No dependency injection rewrite. No “make this code testable” refactor. The function under test is unchanged; only its module-level names are swapped for the duration of the test.

For media_stream, the same patterns let you exercise the message-parsing branches (_handle_ultravox_text, _forward_agent_audio, _on_twilio_media) without standing up a real WebSocket.
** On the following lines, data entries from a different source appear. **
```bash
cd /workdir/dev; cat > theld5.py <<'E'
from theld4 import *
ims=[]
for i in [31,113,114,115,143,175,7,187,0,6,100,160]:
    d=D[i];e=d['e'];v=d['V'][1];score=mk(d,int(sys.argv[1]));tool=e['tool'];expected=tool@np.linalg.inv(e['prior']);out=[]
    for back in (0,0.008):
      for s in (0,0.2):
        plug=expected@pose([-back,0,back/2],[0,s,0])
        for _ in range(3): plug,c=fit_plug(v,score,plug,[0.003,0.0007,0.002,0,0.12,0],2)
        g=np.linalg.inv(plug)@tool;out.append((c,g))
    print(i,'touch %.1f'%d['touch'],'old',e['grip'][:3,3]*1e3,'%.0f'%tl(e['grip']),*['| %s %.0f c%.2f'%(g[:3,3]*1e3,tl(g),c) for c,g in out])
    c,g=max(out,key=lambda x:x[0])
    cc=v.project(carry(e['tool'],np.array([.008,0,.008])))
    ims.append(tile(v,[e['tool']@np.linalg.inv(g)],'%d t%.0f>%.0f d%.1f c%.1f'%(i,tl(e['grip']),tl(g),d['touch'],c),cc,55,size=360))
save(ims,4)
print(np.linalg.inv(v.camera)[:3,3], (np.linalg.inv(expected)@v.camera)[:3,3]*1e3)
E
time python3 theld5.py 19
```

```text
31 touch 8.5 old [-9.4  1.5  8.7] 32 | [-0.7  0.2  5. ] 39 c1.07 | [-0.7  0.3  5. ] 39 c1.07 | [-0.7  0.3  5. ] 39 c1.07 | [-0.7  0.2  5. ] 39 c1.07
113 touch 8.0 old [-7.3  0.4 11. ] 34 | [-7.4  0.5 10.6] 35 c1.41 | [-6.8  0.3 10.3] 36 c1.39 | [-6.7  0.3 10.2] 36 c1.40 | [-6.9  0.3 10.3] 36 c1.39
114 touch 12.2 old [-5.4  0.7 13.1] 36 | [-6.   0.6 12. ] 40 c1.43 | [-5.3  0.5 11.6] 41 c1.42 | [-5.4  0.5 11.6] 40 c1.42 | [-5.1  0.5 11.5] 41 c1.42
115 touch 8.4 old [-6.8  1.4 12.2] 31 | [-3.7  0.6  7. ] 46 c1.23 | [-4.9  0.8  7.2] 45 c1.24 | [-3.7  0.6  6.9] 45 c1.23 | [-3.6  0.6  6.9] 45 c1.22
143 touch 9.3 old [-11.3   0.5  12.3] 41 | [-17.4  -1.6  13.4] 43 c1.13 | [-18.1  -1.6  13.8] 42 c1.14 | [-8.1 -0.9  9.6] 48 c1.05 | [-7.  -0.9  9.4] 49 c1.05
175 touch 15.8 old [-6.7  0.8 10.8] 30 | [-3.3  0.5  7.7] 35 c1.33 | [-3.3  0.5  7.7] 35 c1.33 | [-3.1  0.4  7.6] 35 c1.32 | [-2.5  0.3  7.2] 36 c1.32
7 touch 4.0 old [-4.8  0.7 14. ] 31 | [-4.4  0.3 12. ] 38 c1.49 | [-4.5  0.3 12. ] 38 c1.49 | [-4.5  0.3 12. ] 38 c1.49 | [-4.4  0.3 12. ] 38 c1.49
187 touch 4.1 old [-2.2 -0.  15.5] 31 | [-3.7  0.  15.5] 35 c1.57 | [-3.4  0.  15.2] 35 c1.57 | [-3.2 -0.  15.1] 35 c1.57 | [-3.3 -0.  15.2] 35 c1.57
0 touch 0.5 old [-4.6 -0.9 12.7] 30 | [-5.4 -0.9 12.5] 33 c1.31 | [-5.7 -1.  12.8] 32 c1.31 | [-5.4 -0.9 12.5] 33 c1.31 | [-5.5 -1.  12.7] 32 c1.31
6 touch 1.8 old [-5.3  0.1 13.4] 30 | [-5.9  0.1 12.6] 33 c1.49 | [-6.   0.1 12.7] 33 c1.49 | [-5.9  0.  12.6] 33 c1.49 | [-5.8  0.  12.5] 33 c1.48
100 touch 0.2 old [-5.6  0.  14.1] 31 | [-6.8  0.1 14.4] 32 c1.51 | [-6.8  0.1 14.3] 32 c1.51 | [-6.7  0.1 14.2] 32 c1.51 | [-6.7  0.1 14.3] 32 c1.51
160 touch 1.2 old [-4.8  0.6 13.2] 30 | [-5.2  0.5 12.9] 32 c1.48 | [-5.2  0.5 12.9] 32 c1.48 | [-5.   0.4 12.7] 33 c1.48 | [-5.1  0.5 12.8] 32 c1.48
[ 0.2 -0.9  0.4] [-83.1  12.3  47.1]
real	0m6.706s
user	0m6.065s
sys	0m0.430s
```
The bits that require a live socket (the asyncio.wait_for idle timeout, the TaskGroup orchestration) you leave for integration tests — or, more honestly, for production observability via the metrics from the earlier post.

What you should not cover

The remaining 37% of VoxFlow’s lines are mostly:

  • The full media_stream lifecycle that requires real Twilio + Ultravox connections.
  • Exception paths in safe_close_websocket that handle library-internal errors.
  • The Twilio REST client call in handle_hangUp (mocking the SDK is more code than the production code).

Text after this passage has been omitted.